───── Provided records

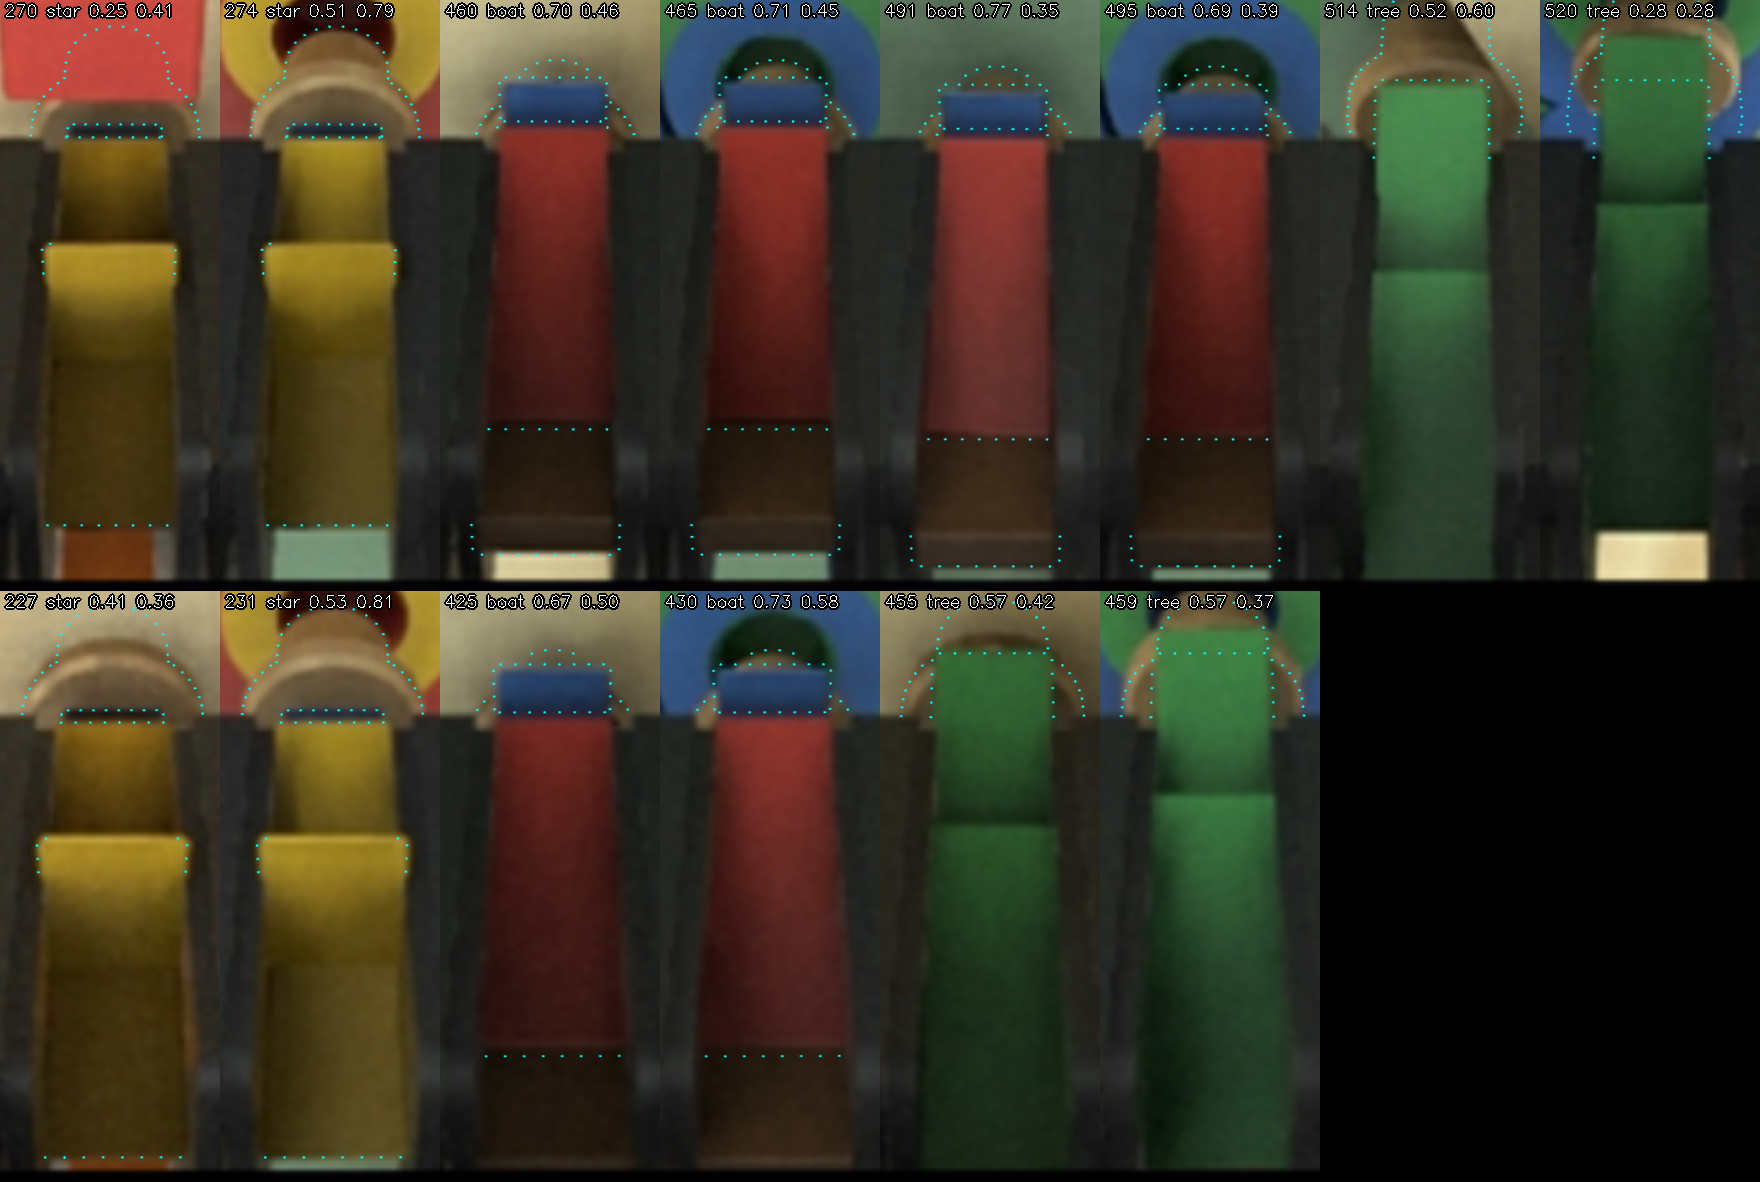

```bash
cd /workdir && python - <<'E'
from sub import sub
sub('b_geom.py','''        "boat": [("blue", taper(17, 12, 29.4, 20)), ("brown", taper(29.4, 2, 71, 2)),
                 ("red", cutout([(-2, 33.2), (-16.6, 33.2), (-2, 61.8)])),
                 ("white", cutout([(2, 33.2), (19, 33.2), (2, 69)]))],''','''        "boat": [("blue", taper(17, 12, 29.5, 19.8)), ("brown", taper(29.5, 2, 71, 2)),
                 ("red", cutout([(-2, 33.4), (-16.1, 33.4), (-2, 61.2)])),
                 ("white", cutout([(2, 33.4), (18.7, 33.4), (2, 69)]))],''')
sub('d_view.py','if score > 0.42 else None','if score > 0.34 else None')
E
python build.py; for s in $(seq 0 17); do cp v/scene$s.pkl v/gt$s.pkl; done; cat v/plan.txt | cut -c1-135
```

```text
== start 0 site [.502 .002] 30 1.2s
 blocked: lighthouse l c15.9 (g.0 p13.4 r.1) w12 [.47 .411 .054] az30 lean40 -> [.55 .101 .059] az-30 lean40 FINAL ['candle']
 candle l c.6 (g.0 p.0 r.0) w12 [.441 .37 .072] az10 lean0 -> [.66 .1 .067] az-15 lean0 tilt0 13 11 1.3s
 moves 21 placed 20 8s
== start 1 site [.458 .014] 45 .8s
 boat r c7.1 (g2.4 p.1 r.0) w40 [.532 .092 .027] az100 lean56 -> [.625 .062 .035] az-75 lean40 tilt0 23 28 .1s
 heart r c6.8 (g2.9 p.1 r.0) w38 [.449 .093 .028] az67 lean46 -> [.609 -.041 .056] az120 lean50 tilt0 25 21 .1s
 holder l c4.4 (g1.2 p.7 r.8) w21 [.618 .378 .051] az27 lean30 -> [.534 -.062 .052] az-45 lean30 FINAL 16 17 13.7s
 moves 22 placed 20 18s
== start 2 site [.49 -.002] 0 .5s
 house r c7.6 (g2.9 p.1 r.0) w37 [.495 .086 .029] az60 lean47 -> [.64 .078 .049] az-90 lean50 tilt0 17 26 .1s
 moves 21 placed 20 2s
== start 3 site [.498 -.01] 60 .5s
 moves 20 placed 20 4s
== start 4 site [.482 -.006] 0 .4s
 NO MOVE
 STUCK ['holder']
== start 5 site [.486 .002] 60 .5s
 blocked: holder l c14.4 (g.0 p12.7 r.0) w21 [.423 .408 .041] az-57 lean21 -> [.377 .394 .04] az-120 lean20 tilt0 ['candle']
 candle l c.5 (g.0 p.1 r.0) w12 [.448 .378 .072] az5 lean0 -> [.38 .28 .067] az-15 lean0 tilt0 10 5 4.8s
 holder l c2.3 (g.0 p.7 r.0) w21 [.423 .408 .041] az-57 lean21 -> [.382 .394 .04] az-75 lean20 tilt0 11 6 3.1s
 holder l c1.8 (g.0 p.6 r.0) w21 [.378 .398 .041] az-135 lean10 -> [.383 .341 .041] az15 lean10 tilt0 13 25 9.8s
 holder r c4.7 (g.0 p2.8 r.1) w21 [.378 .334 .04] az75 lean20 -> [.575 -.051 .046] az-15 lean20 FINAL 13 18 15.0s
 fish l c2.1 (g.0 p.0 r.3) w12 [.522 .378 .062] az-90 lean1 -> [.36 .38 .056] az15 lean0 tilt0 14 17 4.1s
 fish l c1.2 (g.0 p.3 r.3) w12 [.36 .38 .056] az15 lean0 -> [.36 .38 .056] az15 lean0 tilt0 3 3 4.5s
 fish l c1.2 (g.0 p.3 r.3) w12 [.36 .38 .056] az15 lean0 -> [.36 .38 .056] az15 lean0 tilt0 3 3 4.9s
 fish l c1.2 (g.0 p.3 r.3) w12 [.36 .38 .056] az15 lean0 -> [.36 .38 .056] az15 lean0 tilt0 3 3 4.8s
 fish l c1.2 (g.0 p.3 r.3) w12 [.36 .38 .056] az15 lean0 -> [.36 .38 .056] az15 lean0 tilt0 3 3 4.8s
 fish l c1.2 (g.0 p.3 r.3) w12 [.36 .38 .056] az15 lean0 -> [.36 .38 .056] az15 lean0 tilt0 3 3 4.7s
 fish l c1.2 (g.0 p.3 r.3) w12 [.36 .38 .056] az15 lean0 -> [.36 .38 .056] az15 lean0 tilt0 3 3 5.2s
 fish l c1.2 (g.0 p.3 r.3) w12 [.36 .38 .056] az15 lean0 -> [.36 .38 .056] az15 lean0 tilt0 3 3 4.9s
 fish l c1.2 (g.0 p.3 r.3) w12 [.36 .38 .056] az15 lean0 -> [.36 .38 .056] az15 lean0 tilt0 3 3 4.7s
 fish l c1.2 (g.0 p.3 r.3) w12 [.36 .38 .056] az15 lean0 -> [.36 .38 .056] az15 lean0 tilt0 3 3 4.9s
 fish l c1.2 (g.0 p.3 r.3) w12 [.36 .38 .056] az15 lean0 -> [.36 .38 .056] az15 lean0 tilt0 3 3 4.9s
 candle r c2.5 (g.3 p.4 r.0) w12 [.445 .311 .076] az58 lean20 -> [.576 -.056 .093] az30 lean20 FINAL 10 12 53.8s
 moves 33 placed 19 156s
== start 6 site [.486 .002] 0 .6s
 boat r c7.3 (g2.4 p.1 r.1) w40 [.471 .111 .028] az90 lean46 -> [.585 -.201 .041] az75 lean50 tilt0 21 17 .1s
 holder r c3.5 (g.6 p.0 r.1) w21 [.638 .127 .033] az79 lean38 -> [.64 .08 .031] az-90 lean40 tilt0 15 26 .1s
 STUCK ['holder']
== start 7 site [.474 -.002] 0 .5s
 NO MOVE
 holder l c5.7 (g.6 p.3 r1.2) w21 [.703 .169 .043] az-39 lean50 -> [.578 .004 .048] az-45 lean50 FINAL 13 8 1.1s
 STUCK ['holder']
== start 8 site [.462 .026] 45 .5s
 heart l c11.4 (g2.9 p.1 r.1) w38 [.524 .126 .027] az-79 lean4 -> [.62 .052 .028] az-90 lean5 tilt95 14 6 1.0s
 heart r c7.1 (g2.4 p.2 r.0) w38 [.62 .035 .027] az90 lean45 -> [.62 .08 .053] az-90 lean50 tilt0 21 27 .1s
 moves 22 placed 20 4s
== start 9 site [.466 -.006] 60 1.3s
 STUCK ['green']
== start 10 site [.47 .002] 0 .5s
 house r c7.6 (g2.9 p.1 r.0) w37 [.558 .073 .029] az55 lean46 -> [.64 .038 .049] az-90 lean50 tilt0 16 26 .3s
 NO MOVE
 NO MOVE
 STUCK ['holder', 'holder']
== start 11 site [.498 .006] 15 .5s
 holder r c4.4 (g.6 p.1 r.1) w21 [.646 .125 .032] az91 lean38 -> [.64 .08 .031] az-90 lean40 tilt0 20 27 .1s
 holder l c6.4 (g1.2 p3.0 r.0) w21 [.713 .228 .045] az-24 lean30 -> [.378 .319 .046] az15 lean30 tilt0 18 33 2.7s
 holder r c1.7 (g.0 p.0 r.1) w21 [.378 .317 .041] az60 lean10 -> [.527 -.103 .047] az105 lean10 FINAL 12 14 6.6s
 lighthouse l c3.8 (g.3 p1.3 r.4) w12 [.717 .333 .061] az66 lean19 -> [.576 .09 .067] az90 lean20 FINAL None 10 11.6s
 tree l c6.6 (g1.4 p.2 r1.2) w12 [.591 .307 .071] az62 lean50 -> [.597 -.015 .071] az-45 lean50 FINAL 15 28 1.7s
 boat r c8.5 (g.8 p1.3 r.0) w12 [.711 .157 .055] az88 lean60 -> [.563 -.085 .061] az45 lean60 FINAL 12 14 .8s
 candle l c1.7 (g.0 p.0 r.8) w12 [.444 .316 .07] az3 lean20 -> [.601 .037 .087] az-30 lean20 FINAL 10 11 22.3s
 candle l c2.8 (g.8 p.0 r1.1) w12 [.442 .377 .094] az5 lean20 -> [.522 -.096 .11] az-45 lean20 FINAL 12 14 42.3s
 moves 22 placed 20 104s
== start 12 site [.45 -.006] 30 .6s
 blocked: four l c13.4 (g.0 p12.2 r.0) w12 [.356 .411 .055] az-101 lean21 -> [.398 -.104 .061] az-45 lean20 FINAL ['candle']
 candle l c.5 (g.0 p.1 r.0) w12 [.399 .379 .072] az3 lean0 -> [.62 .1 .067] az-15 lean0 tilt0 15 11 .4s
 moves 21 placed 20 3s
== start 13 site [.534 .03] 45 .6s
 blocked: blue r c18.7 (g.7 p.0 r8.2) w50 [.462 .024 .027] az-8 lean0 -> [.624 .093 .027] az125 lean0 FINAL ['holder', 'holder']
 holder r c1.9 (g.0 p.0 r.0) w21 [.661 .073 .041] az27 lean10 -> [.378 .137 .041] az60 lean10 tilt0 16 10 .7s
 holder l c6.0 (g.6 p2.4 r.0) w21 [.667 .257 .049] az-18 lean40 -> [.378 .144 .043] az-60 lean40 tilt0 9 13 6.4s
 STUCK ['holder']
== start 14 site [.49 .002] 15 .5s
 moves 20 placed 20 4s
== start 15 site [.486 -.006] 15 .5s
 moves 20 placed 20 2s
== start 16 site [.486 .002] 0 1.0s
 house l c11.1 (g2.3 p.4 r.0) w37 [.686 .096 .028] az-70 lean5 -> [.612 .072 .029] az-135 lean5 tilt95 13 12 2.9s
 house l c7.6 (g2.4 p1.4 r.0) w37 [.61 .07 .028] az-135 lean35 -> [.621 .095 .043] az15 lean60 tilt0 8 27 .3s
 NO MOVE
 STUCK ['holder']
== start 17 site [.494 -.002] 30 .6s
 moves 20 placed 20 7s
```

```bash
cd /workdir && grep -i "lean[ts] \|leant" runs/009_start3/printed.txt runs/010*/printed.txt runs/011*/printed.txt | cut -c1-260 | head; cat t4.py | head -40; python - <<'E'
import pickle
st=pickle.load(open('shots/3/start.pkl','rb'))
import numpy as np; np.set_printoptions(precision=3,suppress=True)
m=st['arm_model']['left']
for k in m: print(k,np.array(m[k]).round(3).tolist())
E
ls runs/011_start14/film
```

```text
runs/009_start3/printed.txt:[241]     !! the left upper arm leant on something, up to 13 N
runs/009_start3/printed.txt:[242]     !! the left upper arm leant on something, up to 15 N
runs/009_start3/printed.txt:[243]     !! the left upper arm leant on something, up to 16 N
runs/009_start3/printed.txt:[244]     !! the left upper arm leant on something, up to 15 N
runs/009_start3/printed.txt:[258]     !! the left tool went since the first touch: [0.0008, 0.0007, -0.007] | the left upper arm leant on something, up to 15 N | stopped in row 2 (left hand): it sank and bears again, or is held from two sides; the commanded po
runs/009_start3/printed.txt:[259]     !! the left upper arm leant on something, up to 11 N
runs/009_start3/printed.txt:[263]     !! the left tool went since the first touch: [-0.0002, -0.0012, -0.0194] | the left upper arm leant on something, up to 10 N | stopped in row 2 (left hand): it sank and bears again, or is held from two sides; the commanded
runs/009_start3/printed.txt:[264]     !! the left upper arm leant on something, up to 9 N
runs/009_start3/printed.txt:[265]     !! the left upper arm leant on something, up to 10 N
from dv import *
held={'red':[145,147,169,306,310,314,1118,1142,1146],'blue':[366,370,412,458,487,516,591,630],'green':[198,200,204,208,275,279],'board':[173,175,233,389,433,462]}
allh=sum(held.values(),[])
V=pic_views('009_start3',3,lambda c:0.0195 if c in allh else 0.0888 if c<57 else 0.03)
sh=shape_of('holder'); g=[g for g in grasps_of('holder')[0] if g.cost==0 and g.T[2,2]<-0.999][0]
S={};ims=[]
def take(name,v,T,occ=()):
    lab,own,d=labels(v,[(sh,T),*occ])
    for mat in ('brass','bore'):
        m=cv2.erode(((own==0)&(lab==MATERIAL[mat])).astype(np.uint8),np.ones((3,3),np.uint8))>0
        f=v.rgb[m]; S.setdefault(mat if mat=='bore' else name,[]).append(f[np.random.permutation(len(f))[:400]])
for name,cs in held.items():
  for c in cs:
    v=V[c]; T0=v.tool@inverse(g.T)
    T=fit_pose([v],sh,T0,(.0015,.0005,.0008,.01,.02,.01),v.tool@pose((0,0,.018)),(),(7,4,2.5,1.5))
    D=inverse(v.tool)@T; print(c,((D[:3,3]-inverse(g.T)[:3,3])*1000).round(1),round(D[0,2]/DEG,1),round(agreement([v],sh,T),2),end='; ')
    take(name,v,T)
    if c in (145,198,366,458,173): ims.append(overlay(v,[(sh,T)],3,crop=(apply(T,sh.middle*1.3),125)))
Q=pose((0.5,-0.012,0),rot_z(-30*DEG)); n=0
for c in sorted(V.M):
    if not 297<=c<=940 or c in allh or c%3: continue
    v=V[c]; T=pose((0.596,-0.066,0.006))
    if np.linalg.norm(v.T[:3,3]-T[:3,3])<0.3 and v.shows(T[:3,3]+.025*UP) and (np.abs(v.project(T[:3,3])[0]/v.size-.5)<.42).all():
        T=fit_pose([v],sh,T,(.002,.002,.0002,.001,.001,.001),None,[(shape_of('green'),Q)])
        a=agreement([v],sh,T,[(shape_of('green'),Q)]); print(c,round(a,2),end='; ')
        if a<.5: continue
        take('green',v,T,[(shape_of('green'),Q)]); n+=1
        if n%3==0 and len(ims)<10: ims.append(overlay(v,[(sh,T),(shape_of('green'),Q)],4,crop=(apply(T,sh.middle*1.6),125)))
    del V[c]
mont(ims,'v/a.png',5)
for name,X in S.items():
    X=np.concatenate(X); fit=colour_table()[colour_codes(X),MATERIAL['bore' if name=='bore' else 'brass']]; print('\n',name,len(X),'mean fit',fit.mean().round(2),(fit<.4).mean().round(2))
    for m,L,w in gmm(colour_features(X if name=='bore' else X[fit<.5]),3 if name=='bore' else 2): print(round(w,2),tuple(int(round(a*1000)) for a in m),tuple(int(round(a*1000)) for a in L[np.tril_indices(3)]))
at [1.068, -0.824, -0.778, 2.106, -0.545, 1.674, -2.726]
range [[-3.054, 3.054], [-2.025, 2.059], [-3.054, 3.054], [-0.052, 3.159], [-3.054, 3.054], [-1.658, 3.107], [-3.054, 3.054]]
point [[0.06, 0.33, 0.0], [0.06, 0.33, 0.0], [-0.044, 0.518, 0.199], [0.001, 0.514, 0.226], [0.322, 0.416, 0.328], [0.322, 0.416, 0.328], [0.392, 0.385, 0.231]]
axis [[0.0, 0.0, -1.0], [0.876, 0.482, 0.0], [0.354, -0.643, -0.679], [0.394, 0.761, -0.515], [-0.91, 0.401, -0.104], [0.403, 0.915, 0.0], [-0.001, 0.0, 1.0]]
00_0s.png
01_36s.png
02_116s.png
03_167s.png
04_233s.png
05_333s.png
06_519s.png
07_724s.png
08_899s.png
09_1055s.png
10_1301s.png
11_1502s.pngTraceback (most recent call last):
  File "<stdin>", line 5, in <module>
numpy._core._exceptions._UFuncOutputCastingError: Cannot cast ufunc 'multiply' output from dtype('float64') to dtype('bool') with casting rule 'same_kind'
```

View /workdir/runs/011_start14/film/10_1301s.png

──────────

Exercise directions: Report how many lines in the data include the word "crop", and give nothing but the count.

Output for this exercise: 2